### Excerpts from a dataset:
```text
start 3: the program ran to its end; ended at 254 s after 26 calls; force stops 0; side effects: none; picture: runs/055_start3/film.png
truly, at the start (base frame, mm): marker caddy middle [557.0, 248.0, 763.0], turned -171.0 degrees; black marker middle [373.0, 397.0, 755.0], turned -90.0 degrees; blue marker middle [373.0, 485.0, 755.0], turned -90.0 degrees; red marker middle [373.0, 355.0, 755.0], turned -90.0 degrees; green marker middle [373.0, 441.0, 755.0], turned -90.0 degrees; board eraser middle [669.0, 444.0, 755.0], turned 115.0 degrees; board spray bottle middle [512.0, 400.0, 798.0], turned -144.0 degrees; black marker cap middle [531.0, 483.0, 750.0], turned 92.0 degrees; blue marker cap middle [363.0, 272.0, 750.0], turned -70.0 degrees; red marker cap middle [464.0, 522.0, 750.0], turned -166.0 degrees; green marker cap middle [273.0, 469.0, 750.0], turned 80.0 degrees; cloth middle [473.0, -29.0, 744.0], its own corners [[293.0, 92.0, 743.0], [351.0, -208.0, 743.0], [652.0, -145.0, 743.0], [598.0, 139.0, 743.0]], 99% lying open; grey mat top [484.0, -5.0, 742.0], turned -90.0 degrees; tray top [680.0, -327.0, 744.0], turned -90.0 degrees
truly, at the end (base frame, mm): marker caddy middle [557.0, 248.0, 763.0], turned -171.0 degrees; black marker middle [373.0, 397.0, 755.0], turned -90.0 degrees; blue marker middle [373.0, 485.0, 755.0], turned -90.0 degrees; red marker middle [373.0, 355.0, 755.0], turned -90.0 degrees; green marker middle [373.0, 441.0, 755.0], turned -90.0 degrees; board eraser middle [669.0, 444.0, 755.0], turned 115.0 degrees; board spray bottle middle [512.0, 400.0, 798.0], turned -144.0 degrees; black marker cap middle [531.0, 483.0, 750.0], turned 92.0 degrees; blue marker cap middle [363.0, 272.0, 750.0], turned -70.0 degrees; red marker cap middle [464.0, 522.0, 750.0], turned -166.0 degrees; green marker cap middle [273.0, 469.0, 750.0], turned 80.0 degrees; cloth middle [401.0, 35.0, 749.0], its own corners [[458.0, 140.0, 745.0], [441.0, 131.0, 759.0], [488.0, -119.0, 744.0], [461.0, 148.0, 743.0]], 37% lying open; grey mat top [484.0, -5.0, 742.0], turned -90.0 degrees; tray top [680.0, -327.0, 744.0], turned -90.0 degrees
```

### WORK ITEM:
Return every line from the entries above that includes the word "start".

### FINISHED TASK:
start 3: the program ran to its end; ended at 254 s after 26 calls; force stops 0; side effects: none; picture: runs/055_start3/film.png
truly, at the start (base frame, mm): marker caddy middle [557.0, 248.0, 763.0], turned -171.0 degrees; black marker middle [373.0, 397.0, 755.0], turned -90.0 degrees; blue marker middle [373.0, 485.0, 755.0], turned -90.0 degrees; red marker middle [373.0, 355.0, 755.0], turned -90.0 degrees; green marker middle [373.0, 441.0, 755.0], turned -90.0 degrees; board eraser middle [669.0, 444.0, 755.0], turned 115.0 degrees; board spray bottle middle [512.0, 400.0, 798.0], turned -144.0 degrees; black marker cap middle [531.0, 483.0, 750.0], turned 92.0 degrees; blue marker cap middle [363.0, 272.0, 750.0], turned -70.0 degrees; red marker cap middle [464.0, 522.0, 750.0], turned -166.0 degrees; green marker cap middle [273.0, 469.0, 750.0], turned 80.0 degrees; cloth middle [473.0, -29.0, 744.0], its own corners [[293.0, 92.0, 743.0], [351.0, -208.0, 743.0], [652.0, -145.0, 743.0], [598.0, 139.0, 743.0]], 99% lying open; grey mat top [484.0, -5.0, 742.0], turned -90.0 degrees; tray top [680.0, -327.0, 744.0], turned -90.0 degrees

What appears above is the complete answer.